The following movements, some seamlessly flowing into one another, others separated out like beats in an unfolding chant, highlighted contrasts of pizzicato and legato, fortissimo clashes and pianissimo reconciliations, quantum waves of multi-layered sound and brittle particle interactions sparking muons of audio delight. While unerringly true to Beethoven’s score, Brooklyn Rider thrusts the German genius to the forefront of 21st century avant-garde. I will never hear this quartet, or possibly any Beethoven quartet, with quite the same ears. My doors of perception have been thrown open, and it's a new world.
By the end of the concert and that Seattle rarity, a third curtain call, my Sunday-night doldrums were dissipated, my heart and spirit refreshed and uplifted. Amazing, the power of music to transform the human condition.

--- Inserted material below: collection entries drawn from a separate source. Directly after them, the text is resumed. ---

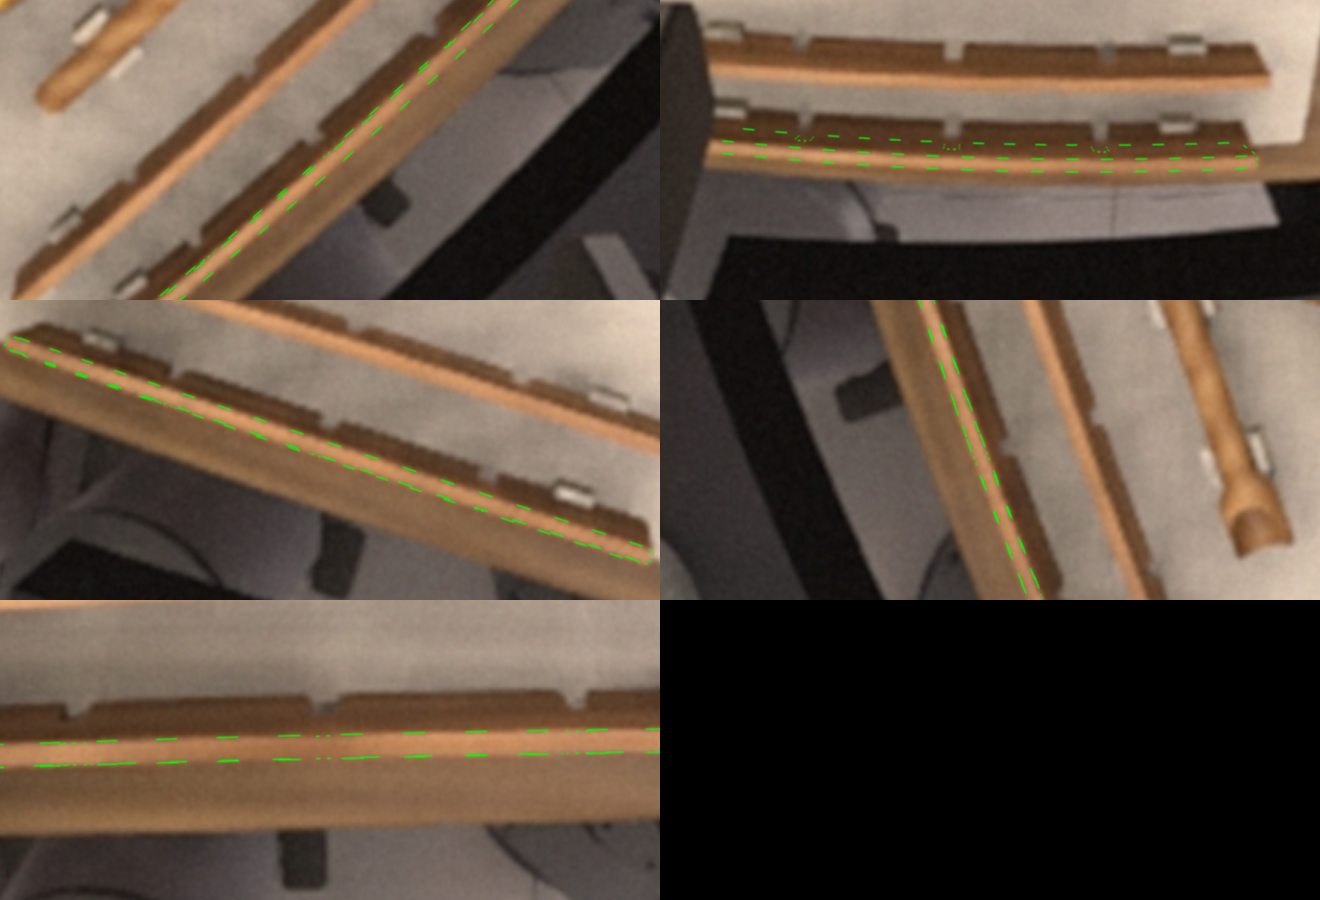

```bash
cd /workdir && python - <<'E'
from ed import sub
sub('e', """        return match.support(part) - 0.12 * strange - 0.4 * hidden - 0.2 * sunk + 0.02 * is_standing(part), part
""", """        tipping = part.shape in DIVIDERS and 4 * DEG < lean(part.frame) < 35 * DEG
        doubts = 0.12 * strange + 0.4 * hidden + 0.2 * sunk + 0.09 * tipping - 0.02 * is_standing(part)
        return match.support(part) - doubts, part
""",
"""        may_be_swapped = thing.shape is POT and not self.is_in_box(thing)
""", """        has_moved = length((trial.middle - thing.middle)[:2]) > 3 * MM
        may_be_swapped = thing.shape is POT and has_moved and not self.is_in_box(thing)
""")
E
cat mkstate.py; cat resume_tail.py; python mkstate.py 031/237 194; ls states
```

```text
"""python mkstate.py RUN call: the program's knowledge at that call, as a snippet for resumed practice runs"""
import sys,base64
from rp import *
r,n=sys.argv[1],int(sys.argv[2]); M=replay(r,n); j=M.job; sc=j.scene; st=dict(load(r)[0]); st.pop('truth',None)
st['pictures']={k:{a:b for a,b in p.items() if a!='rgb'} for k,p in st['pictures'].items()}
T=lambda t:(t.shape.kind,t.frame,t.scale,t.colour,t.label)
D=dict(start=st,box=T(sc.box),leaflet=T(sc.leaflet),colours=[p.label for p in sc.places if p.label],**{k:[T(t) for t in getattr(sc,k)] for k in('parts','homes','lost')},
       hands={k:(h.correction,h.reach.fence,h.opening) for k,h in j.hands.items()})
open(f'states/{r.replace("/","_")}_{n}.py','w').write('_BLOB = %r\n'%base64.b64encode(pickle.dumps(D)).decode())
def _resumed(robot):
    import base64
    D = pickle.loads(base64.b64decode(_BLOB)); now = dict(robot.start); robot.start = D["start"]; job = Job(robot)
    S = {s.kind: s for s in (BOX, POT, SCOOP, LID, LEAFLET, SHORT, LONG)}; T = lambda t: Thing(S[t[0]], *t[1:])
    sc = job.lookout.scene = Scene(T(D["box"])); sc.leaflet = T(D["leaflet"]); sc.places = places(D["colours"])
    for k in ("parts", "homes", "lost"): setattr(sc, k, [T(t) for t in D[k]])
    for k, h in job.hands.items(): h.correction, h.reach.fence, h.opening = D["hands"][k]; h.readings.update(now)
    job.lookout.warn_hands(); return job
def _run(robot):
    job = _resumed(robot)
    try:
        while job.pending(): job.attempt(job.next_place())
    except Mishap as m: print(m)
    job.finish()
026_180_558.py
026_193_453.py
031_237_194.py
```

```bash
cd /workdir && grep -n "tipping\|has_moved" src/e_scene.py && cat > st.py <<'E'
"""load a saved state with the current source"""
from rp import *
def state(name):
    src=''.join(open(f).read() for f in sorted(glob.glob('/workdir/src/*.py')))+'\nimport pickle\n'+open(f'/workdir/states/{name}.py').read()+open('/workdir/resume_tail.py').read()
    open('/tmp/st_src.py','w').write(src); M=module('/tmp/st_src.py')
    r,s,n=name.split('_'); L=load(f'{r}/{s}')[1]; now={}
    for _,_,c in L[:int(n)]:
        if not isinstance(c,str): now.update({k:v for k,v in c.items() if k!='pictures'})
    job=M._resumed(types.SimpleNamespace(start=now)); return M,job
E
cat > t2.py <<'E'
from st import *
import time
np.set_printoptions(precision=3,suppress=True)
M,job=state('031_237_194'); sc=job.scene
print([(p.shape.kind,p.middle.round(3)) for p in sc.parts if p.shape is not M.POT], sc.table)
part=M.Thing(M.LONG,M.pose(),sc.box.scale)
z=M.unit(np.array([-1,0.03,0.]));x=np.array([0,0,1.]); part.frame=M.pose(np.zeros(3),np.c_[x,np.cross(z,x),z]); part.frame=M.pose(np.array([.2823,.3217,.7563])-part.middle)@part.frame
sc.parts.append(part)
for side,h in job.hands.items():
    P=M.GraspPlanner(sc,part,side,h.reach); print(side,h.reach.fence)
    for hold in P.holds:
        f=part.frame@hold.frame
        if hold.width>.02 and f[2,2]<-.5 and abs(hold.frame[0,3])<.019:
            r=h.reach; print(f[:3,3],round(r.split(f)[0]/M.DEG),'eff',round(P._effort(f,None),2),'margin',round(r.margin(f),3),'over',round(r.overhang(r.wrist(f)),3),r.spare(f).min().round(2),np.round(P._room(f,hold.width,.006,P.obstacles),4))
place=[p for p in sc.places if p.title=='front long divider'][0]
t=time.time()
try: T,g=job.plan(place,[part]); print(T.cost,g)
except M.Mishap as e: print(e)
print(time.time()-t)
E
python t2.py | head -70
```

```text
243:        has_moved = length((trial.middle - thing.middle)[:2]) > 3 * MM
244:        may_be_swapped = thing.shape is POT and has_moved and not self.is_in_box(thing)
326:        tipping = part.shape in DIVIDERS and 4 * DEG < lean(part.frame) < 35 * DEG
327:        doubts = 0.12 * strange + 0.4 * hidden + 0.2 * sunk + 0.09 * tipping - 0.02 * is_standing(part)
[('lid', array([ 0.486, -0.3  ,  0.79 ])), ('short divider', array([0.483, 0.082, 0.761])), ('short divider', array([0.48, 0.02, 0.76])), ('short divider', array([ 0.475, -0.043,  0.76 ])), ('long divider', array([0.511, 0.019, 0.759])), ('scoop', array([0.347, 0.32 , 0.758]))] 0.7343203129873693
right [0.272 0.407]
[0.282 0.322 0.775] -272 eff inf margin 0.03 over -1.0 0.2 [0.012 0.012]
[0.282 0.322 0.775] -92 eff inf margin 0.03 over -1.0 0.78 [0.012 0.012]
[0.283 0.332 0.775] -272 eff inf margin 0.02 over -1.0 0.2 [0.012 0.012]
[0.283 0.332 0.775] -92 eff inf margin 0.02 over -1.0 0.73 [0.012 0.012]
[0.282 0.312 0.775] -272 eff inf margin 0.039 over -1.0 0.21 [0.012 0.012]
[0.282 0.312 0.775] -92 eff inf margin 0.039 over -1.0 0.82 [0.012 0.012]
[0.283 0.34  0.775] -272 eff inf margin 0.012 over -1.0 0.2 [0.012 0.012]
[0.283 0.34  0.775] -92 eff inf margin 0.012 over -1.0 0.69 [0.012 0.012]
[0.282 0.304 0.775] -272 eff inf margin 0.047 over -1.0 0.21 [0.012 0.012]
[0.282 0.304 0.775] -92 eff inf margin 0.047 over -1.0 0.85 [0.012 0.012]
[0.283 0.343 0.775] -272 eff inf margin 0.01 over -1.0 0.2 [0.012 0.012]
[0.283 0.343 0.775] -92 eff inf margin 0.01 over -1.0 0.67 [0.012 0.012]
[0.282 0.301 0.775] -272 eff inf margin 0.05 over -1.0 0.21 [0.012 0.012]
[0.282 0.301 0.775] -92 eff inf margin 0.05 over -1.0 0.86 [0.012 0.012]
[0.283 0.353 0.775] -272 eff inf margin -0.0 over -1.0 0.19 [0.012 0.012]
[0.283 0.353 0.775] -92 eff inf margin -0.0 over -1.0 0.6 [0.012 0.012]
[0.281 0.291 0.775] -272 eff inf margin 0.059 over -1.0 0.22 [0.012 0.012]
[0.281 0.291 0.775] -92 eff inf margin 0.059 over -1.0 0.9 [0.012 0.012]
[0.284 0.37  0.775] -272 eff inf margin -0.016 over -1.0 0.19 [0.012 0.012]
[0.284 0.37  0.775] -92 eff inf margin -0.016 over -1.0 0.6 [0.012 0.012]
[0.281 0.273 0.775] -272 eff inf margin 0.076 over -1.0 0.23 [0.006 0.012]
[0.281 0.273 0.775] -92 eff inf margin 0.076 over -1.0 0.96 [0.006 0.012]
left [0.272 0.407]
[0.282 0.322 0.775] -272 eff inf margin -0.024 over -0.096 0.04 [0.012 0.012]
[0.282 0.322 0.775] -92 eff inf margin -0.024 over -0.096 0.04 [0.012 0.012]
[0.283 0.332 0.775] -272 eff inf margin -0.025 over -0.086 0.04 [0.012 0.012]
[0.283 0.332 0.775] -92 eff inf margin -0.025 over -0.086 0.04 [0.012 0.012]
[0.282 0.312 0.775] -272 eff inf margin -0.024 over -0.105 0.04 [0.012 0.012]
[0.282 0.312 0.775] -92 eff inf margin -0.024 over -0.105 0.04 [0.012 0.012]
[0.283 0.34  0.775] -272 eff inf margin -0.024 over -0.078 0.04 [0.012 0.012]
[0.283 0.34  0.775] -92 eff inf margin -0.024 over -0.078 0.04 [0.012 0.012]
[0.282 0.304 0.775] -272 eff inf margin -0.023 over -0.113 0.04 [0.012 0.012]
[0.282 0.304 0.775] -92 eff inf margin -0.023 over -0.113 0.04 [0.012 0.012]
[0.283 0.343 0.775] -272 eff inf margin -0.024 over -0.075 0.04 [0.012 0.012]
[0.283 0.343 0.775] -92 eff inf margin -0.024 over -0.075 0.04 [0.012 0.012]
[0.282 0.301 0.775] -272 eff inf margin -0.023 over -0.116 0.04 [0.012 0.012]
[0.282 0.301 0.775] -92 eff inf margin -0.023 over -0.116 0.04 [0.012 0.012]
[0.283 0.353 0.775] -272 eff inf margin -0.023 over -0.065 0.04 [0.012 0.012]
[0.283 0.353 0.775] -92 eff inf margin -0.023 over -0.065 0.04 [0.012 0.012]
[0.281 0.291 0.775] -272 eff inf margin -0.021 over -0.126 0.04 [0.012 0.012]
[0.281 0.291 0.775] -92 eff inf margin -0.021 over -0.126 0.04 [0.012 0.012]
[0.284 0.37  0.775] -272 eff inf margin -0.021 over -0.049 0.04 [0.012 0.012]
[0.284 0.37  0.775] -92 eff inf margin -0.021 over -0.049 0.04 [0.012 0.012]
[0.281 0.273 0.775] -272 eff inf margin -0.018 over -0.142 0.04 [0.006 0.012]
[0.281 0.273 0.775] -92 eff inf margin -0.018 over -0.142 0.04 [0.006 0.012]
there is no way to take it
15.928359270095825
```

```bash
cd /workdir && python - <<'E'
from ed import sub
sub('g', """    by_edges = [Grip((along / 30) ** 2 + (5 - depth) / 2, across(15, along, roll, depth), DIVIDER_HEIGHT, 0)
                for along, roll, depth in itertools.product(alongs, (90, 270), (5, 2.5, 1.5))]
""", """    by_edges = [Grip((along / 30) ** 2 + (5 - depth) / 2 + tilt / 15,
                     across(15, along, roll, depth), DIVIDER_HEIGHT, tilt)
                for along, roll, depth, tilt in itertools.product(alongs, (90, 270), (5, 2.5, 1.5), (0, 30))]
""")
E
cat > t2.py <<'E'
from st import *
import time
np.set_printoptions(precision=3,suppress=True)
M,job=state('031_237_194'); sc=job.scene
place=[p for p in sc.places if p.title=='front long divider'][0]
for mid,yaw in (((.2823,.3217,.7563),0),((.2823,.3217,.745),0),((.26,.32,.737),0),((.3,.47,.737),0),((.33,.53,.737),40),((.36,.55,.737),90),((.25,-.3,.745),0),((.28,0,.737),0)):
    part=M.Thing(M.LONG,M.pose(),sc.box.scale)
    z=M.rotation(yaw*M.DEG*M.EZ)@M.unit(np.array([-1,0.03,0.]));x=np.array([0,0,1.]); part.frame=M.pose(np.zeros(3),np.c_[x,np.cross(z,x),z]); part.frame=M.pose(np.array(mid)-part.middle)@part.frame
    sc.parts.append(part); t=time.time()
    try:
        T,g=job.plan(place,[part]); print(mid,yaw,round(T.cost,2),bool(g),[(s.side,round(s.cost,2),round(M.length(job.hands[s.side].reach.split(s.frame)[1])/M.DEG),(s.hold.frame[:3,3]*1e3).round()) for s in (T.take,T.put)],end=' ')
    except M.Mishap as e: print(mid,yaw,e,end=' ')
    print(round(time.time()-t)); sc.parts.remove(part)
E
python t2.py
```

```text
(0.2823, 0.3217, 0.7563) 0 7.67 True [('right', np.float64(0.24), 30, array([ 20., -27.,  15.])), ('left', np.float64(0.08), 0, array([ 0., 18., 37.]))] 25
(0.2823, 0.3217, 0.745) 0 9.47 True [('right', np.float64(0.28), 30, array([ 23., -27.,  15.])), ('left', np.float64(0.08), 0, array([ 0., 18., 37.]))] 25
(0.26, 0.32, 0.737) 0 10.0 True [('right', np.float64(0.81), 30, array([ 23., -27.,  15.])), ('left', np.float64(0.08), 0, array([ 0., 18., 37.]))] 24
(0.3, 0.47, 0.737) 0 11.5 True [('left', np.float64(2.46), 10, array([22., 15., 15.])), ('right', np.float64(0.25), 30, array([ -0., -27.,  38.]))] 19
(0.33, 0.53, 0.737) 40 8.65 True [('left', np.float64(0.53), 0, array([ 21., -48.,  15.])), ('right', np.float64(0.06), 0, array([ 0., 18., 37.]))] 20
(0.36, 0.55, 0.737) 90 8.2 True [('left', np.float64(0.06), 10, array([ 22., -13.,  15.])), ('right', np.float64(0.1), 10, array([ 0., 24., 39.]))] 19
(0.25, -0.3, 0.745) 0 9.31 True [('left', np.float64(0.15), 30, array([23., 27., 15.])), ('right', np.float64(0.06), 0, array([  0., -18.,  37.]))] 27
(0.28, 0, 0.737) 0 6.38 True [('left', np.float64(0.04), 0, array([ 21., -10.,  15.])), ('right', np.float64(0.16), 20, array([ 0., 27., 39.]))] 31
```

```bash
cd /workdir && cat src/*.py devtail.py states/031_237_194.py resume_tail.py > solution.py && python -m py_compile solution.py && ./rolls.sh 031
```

I suspect that music holds a deeper mystery than we yet fully conceive, in its correlation with elemental forces of nature, the fabric of the universe(s), and the unique role of human life in its discovery and exploration. I have no doubt that sentient beings on other worlds have also discovered its power through whatever organs of sense nature has created in countless permutations across the wide orchestral score of the cosmos.
I hope, on the day human beings first thrill to the music of an alien race, that cutting-edge composers and artists like Brooklyn Rider will be credited with having prepared us to appreciate it.